Before the coming of the Europeans to the Ohio Country, this area was covered by the eastern deciduous forest, populated by transitory Native Americans [see Part I].  Then came the white pioneers from Virginia, New Jersey, and elsewhere, and farming occupied the land.  Throughout these long periods of time, rabbits, beavers, hawks, kingfishers (symbol of the Fernald Preserve), wild ducks, white-tailed deer, even bobcats and coyotes roamed this land and made it their habitat.  But then the law of eminent domain, used by the Atomic Energy Commission, pushed out the local farmers.  The concrete buildings, used for nuclear production, went up [see Part III].  Yet now the waste pits and footprints of the former buildings, cleansed of their corruption, form the wetlands and ponds which draw the wildlife here.

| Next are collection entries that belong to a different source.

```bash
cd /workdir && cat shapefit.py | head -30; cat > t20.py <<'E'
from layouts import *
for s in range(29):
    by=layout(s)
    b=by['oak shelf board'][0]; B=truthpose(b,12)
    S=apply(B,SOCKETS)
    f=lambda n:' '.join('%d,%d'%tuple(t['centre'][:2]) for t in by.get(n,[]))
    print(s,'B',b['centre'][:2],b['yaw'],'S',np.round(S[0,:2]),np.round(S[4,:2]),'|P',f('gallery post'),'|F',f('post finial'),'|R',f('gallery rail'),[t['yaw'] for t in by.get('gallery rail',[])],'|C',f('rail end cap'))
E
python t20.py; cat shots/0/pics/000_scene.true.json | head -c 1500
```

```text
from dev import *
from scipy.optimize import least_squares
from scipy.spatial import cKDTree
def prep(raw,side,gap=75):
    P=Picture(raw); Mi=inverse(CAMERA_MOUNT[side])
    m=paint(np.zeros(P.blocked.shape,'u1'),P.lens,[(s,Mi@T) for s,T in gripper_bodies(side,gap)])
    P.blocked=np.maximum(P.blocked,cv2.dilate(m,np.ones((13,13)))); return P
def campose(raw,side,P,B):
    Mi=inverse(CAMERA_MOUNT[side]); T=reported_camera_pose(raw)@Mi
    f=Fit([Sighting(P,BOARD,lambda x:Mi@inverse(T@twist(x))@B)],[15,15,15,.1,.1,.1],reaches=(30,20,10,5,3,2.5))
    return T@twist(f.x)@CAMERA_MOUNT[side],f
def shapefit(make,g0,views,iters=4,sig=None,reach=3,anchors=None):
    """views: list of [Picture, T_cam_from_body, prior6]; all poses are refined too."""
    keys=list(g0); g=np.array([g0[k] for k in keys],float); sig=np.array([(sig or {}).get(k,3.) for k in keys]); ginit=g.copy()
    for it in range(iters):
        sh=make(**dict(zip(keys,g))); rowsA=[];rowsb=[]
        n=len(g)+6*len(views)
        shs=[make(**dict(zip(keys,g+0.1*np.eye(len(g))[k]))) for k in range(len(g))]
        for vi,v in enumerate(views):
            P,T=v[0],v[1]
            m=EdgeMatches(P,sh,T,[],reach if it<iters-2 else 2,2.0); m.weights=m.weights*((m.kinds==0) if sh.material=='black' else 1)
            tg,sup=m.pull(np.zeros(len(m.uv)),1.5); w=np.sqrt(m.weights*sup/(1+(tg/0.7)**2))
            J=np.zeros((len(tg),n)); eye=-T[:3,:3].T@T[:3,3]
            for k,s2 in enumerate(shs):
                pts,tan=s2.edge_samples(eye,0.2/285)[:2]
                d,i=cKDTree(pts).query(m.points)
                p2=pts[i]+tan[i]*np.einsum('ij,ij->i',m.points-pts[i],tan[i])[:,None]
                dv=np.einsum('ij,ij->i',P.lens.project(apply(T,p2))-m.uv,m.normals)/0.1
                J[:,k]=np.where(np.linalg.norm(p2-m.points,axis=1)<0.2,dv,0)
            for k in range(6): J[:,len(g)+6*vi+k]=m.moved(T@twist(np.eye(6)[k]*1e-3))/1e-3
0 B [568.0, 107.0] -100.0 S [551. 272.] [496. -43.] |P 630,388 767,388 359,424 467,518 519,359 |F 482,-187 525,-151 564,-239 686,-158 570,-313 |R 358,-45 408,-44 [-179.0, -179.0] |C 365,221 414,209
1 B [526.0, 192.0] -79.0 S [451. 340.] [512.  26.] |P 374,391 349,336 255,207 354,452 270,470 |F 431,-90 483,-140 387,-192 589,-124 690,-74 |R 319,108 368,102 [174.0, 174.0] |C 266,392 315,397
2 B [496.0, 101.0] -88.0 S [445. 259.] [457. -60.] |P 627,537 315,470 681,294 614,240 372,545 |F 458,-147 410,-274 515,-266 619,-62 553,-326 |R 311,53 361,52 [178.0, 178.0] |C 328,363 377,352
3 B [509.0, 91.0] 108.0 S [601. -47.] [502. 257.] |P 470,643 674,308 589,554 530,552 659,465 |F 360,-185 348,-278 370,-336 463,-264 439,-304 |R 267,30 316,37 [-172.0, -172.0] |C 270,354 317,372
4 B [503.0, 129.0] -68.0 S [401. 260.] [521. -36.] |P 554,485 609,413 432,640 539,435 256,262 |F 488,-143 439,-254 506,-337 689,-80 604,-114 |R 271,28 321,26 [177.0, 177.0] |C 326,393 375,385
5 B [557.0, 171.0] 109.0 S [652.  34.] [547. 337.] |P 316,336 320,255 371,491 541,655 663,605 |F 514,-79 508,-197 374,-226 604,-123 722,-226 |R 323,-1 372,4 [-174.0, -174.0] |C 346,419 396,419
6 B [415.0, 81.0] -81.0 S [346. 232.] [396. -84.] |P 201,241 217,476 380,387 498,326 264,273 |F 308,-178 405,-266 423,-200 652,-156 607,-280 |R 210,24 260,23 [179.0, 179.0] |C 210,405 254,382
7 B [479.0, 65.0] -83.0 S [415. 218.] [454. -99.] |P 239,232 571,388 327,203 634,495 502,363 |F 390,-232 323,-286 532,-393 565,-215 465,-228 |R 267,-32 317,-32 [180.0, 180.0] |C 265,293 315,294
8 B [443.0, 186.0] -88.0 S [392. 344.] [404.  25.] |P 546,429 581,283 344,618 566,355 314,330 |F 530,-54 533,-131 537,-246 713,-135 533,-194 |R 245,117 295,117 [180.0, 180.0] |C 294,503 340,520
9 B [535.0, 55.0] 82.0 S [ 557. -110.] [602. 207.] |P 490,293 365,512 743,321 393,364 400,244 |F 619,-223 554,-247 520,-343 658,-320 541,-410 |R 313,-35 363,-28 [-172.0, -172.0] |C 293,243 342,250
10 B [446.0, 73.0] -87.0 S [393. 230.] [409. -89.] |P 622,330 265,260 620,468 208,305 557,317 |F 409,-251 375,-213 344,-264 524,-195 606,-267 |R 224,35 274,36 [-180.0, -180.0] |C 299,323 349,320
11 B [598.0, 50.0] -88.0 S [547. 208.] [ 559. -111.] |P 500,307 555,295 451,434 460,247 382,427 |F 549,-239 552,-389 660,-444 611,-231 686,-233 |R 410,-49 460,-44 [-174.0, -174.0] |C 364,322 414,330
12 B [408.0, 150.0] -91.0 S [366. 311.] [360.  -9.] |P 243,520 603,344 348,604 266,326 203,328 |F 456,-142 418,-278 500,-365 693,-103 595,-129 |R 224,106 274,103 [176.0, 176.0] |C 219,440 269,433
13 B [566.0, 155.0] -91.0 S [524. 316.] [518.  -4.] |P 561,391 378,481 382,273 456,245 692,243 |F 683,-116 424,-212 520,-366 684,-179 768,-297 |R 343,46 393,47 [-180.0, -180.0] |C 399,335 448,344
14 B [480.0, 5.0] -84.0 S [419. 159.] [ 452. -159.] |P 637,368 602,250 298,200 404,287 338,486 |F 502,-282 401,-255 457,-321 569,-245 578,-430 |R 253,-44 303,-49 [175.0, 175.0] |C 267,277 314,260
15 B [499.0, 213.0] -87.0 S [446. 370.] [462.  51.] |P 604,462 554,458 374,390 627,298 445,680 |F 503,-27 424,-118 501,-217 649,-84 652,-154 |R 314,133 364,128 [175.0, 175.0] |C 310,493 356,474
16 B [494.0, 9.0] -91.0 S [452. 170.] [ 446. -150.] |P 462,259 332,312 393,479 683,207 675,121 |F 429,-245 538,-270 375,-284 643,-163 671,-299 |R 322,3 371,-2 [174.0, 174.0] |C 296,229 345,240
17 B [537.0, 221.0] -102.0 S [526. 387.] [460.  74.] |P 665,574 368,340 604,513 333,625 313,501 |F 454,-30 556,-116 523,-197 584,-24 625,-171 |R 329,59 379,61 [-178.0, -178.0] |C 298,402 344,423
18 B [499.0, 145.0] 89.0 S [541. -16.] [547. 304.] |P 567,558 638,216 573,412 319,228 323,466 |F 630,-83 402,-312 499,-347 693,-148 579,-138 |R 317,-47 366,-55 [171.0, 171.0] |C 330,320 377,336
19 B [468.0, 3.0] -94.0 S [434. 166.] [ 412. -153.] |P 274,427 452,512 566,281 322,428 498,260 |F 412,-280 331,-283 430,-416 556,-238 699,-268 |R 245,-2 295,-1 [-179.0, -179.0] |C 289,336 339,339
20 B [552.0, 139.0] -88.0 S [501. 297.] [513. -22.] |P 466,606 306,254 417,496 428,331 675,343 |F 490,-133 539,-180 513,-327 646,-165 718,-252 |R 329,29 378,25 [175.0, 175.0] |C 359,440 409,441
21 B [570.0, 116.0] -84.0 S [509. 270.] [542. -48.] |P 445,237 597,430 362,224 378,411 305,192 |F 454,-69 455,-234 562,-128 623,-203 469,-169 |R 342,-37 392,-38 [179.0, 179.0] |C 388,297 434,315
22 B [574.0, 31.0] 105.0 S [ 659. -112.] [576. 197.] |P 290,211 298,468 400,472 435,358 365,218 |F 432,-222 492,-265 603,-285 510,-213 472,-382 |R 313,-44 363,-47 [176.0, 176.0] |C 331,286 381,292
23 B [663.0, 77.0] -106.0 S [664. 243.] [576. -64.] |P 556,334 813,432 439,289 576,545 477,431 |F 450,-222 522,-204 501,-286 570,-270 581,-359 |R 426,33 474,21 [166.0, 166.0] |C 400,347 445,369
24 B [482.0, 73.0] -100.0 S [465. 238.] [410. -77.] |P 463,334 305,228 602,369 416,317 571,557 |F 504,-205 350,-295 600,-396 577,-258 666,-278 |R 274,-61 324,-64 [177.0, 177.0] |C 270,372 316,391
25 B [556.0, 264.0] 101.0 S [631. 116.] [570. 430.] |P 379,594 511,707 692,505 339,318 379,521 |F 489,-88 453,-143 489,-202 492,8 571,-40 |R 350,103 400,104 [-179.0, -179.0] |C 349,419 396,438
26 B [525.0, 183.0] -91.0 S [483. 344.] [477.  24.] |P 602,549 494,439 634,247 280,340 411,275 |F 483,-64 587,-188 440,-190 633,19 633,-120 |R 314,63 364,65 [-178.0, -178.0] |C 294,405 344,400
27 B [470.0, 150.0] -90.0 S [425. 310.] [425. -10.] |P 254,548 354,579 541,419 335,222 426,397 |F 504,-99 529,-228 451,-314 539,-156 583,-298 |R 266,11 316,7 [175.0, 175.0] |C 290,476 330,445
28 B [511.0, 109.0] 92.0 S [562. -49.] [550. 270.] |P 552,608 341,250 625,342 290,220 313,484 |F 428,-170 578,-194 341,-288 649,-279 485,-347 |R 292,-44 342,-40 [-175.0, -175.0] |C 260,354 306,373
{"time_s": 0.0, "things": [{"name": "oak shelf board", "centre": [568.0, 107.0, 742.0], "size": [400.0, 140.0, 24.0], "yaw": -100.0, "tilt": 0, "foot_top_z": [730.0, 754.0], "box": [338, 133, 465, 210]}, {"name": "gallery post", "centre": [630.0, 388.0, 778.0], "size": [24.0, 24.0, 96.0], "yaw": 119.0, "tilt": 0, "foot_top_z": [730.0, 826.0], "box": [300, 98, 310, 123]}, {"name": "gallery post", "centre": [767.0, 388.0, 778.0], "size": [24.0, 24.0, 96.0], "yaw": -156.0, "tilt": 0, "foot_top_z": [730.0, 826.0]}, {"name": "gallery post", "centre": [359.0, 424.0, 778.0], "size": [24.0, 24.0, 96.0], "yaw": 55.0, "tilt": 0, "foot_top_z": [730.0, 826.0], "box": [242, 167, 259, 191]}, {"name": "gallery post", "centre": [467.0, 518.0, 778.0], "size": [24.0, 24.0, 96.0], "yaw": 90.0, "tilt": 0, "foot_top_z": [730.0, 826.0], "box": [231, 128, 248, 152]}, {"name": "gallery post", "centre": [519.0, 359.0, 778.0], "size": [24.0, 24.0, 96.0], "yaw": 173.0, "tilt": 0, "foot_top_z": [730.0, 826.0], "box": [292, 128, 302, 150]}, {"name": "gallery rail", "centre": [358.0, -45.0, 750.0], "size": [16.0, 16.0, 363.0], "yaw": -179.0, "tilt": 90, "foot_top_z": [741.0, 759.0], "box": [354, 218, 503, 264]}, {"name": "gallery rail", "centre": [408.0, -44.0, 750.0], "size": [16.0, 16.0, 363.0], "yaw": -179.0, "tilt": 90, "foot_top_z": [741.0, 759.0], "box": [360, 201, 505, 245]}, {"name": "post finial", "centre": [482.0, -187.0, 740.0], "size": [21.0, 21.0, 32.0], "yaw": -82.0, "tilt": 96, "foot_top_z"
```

The Fernald Preserve’s Visitors’ Center:  Nature tours now gather in the brightly-lit community room of the Fernald Preserve’s Visitors’ Center, a $6.6 million renovation of a former concrete warehouse, one of only two of the nuclear complex’s buildings not demolished in the site’s remediation in the early 2000s.  Floor-to-ceiling glass windows in the lobby look out on the site.  On the walls, photographs give evidence of the (now) local wildlife one can see by hiking the trails; a giant aerial photograph maps the irregular boundaries of the green space as it exists today – with a ghostly overlay of white rectangles representing the industrial buildings that once produced nuclear destruction [see Part III].  And, indeed, visitors can hold metal ingots, examples of sample fuel cores, silver cylindrical-shaped objects (about the size and thickness of the batons used in track events, though thicker and heavier), once produced here as the first step for uranium “feed” (only these examples, of course, are not uranium, so they are quite safe to hold and examine).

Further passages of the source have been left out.